Nel suo libro Life with Picasso, Gilot descrive il piccolo borgo di Golfe-Juan, sulla costa tra Antibes e Cannes, quasi deserta quando visitarono per la prima volta. In questi giorni la zona pullula di turisti e la spiaggia è fiancheggiata da lettini e ristoranti costosi. Fu su questa spiaggia che Picasso incontrò un altro amico, il fotografo Michel Sima, che gli parlò dello spazio di Château Grimaldi, un forte romano che fu ricostruito nel XIV secolo e acquistato dalla corona francese.
Ora di proprietà della città di Antibes, era stato ribattezzato Musée Grimaldi e ospitava reperti archeologici
Il curatore del museo stava lottando per riempire il suo vasto spazio ed era più che felice di dedicare l'ex sala delle guardie al secondo piano a Picasso come suo studio.
Il soggiorno dell'artista potrebbe essere stato breve - è rimasto all'incirca da metà settembre a metà novembre di quell'anno - ma la sua produzione è stata prodigiosa: 23 dipinti e 44 disegni sono usciti dai suoi due mesi ad Antibes.
Picasso promise al curatore che avrebbe decorato le pareti del castello come ringraziamento. Ma erano in condizioni difficili e alla fine Picasso non riuscì a mantenere la sua promessa, ad eccezione di un disegno di grafite, Les Clés d'Antibes.
Tuttavia donò il lavoro che aveva fatto lì al museo, stabilendo che avrebbero dovuto rimanere lì permanentemente. "Chiunque voglia vederli dovrà venire ad Antibes", dichiarò.
La Joie de Vivre (1946)
Il dipinto di Picasso La Joie de Vivre (1946) è emblematico della sua permanenza ad Antibes, che riflette non solo l'eredità greco-romana del vecchio porto mediterraneo, ma anche l'atmosfera di Picasso all'epoca.
La composizione è basata sulla mitologia greca; raffigura una ninfa che suona il tamburello, creature selvagge come cavalli e fauni che danzano e suonano il duale, un flauto a doppia canna tipico di questa parte della Francia.
Si riferisce alla storia di Antipolis (il nome greco di Antibes) ed è anche un omaggio a Gilot, la sua musa ispiratrice dell'epoca.
La Joie de Vivre è appesa al secondo piano del museo, nello spazio che è diventato lo studio di Picasso. La luce del sole filtra attraverso le sue finestre fortificate e il Mediterraneo brilla oltre. Non è difficile capire da dove viene la sua ispirazione.
Il dipinto è anche intrigante per i materiali usati da Picasso. Quando arrivò in città c'era una carenza di materiale artistico, quindi ha lavorato con ciò che era disponibile a livello locale. Invece di tela, il pannello era fatto di cemento-amianto; Picasso ha anche usato la vernice per barche procurata dalla banchina, che ha applicato usando i pennelli per uso domestico.

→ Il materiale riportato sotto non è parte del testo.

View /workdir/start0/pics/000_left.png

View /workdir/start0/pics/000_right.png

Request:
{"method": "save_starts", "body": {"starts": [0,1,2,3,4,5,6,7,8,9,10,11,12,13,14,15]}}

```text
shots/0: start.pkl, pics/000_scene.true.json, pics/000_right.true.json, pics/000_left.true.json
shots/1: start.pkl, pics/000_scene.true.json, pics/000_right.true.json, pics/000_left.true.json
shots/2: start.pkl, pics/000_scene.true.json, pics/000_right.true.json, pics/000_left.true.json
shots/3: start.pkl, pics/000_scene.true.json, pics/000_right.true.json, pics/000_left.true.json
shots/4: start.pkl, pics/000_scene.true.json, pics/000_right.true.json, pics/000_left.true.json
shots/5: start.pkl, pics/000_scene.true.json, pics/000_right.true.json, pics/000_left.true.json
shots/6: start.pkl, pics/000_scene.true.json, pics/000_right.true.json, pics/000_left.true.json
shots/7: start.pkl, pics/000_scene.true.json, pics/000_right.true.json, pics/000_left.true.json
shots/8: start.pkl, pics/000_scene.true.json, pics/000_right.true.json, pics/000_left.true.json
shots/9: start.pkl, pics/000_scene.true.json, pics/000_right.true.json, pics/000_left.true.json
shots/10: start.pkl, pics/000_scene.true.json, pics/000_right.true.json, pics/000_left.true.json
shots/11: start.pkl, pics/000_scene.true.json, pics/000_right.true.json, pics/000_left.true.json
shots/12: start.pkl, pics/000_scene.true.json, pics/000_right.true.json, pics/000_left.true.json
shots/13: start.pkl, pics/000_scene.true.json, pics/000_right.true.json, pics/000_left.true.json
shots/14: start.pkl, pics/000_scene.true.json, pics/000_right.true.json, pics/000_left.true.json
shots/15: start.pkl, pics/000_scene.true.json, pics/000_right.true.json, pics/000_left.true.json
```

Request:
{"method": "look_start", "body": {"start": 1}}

Ha ragionato che questi materiali sarebbero perfetti per l'ambiente e il clima.
Un altro dipinto iconico qui è il trittico Ulysse et les Sirènes (1947), in cui le fattezze dell'eroe greco sono rappresentate dagli interni dei ricci di mare; dietro di lui possiamo vedere la sua barca e oltre le cime innevate delle Alpi. Tale è l'influenza di Antipolis in questo dipinto che è quasi inconcepibile che possa essere appeso altrove.
Ulysse et les Sirènes (1947)
Picasso scoprì nel 1936 la “città dei cento vasai ” e ci andò a vivere tra il ‘48 e il ‘55 cimentandosi nel modellare la terra. Le ceramiche prodotte in questi anni sono una dimostrazione ulteriore del suo genio. Nel ‘59, dipinse “La Guerra e la Pace” nella cappella sconsacrata del castello trasformando l’antico santuario abbandonato in una sorta di Tempio della Pace. Il castello è diventato il Museo Nazionale Pablo Picasso. Ma a Vallauris l’artista lasciò anche una delle sue più celebri sculture, per ringraziare la popolazione della calorosa accoglienza: “L’uomo con la pecora” che si può ammirare nella piazza del mercato nel centro cittadino.